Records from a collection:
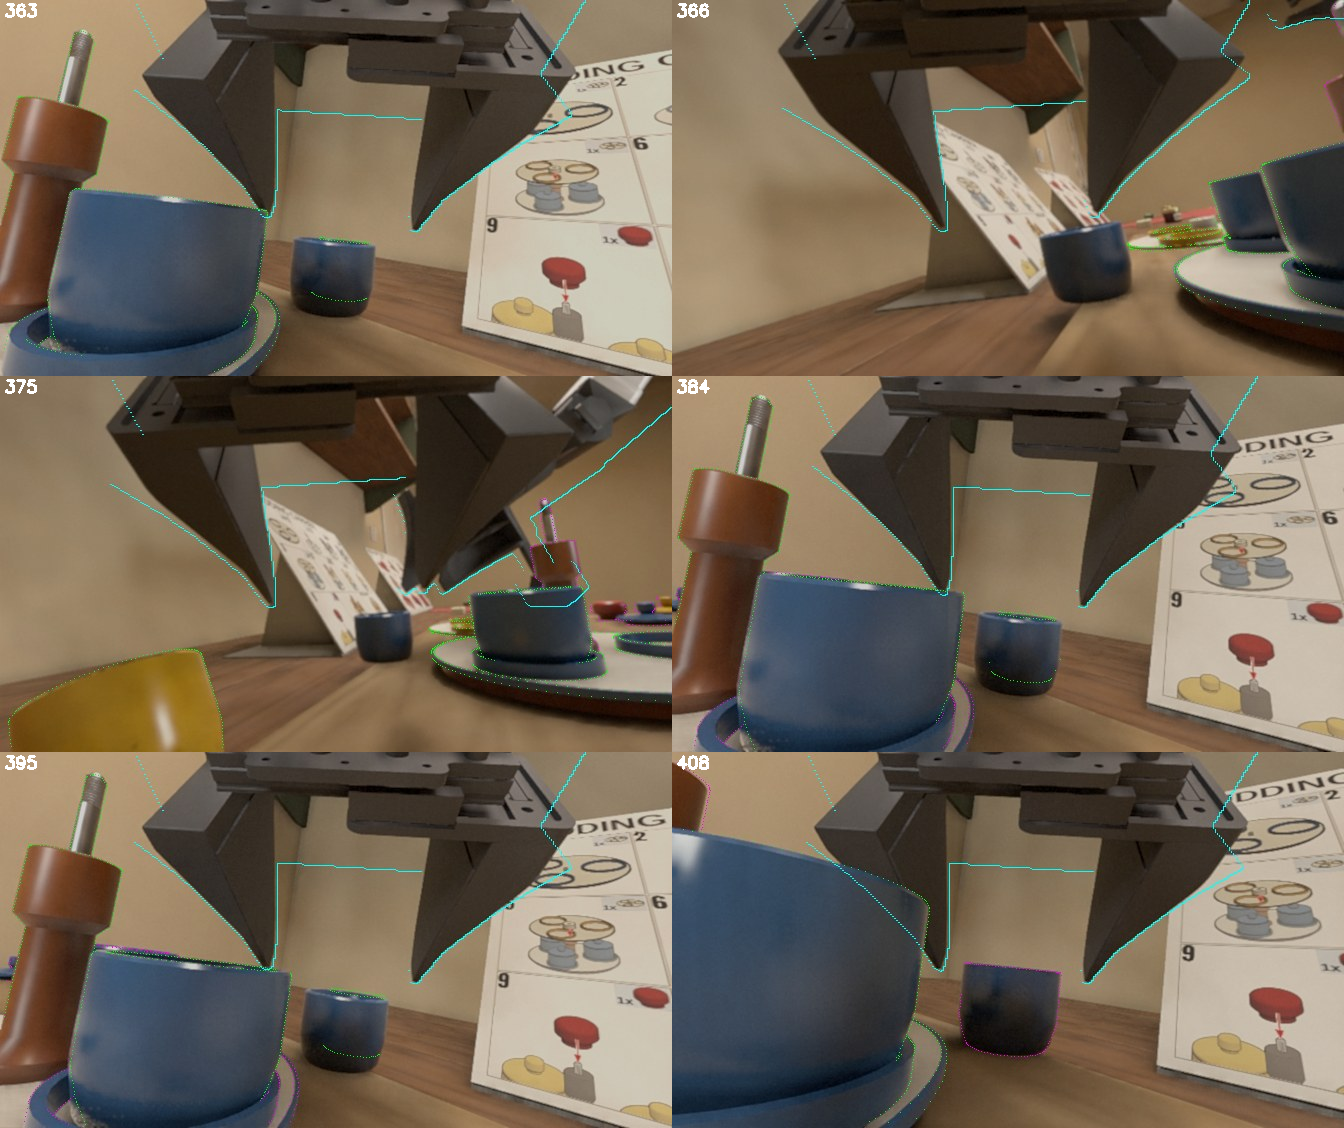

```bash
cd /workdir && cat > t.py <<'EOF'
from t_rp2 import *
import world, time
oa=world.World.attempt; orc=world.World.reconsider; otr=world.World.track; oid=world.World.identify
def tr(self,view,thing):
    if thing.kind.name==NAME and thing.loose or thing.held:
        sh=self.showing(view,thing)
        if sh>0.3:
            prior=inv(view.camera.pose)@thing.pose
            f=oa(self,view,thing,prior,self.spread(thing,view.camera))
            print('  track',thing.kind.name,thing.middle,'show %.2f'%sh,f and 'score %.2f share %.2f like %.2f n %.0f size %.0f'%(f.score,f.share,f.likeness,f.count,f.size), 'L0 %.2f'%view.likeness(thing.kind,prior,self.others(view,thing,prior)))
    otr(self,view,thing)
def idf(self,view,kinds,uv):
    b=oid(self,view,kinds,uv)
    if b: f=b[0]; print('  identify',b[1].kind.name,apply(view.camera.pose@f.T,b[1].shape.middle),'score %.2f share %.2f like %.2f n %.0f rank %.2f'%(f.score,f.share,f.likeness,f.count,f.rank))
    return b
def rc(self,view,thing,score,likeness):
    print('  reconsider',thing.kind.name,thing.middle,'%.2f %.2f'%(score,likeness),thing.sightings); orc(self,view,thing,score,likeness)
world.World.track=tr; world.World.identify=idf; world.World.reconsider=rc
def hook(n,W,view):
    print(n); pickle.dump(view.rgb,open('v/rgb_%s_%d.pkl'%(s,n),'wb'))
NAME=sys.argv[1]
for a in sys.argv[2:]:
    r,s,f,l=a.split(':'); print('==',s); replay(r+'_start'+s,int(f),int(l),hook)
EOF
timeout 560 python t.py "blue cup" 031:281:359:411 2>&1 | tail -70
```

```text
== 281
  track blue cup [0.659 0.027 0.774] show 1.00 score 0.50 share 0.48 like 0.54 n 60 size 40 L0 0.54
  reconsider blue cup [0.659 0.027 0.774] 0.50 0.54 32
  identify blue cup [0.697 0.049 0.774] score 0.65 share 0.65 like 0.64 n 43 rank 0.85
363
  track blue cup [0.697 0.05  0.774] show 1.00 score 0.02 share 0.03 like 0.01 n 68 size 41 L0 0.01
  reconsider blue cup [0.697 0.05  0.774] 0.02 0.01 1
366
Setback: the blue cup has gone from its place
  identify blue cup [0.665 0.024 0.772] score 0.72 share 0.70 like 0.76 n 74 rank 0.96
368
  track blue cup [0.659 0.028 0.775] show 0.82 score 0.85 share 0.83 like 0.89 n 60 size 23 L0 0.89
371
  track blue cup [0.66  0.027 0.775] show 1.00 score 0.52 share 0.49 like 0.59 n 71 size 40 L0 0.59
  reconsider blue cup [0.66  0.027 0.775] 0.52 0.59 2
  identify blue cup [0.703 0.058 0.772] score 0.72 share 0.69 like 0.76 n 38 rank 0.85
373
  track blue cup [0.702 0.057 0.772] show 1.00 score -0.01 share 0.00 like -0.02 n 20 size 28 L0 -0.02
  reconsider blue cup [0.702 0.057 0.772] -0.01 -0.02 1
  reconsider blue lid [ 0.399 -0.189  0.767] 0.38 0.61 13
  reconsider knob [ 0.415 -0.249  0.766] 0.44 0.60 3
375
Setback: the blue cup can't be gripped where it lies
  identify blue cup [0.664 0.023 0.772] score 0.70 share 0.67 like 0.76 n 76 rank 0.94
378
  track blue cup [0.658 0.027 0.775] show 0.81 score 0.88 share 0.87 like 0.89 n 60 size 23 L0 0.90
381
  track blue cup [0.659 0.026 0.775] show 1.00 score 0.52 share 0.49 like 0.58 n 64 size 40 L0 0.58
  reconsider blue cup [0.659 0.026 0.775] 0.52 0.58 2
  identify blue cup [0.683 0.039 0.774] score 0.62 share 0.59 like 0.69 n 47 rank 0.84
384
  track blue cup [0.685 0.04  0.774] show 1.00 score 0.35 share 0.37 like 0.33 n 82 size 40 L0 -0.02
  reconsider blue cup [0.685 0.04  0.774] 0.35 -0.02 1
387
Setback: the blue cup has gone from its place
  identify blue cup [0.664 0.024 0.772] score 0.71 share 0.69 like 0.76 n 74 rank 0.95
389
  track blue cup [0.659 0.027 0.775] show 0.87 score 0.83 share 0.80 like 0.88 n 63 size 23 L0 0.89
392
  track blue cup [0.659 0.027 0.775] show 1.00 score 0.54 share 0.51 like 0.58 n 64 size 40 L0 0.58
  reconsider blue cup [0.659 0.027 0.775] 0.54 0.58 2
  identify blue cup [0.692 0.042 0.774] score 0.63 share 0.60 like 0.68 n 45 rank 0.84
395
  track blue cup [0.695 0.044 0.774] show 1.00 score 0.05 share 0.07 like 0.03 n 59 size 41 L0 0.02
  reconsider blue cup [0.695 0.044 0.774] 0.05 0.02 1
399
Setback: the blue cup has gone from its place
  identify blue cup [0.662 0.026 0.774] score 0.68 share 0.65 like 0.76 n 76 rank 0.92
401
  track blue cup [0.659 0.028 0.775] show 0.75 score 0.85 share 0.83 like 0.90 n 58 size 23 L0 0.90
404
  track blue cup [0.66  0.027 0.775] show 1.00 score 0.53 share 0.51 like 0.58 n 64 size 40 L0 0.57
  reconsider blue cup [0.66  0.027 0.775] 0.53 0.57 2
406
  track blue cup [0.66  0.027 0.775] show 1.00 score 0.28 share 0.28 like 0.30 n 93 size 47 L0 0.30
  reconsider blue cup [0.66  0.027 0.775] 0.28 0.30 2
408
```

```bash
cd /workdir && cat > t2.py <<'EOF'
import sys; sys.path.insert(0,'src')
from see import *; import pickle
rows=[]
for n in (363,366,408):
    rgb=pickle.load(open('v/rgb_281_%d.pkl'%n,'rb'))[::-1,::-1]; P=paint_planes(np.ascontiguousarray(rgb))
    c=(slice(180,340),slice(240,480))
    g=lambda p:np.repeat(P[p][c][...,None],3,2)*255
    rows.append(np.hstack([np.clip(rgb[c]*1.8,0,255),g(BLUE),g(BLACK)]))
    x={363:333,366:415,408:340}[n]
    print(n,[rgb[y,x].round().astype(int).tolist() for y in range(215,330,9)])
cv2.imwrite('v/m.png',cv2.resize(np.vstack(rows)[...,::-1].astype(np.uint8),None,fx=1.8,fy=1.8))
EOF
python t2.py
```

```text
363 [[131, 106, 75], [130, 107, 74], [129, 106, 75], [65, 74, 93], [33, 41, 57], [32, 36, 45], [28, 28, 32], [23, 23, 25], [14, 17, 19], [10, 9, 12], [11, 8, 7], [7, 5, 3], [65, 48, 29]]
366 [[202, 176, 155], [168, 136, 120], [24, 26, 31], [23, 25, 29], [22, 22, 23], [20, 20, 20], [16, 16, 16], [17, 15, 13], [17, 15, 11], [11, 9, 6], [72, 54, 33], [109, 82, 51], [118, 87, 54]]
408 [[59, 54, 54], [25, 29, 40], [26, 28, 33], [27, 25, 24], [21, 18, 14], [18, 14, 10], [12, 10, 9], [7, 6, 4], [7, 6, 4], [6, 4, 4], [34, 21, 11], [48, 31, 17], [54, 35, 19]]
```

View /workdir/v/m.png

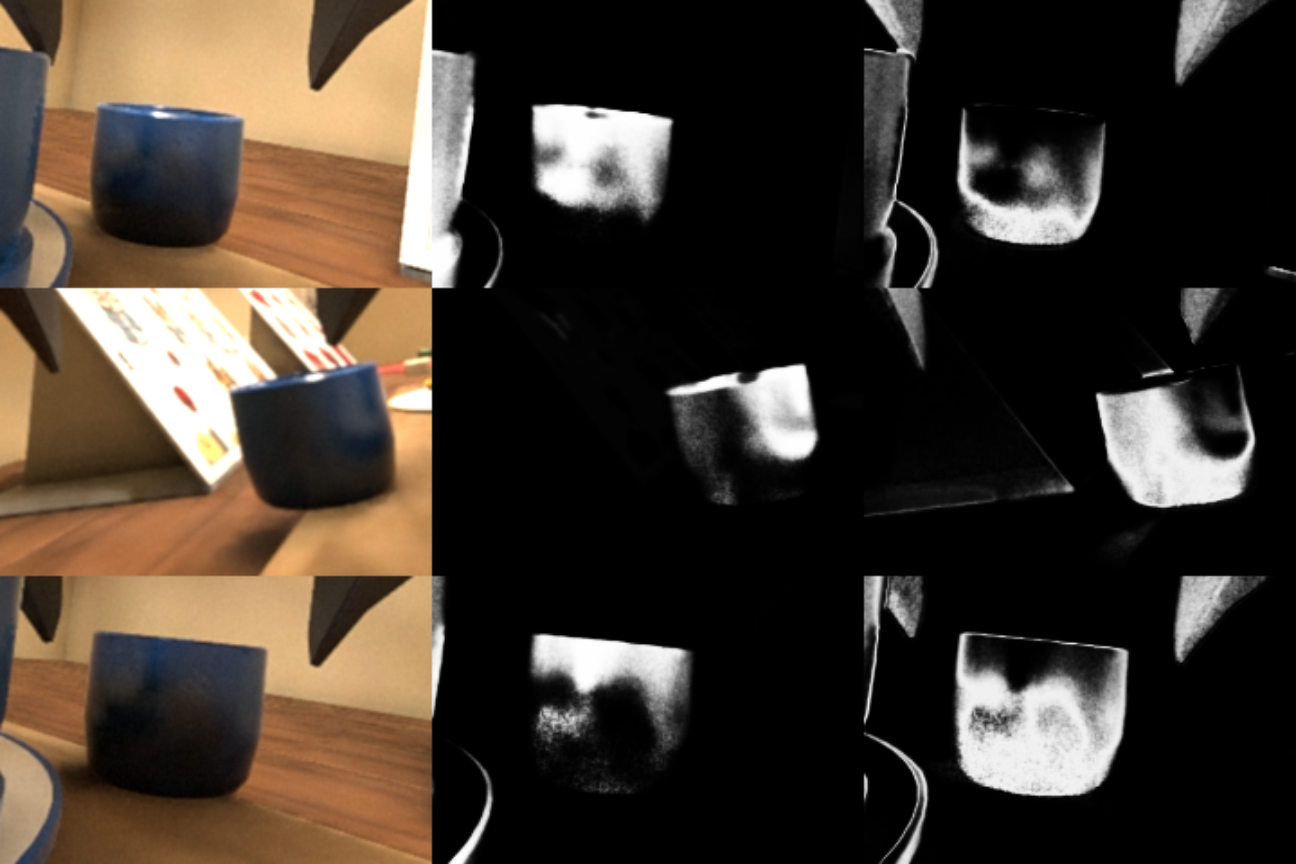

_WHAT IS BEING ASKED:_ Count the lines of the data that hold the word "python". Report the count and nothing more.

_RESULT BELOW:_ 2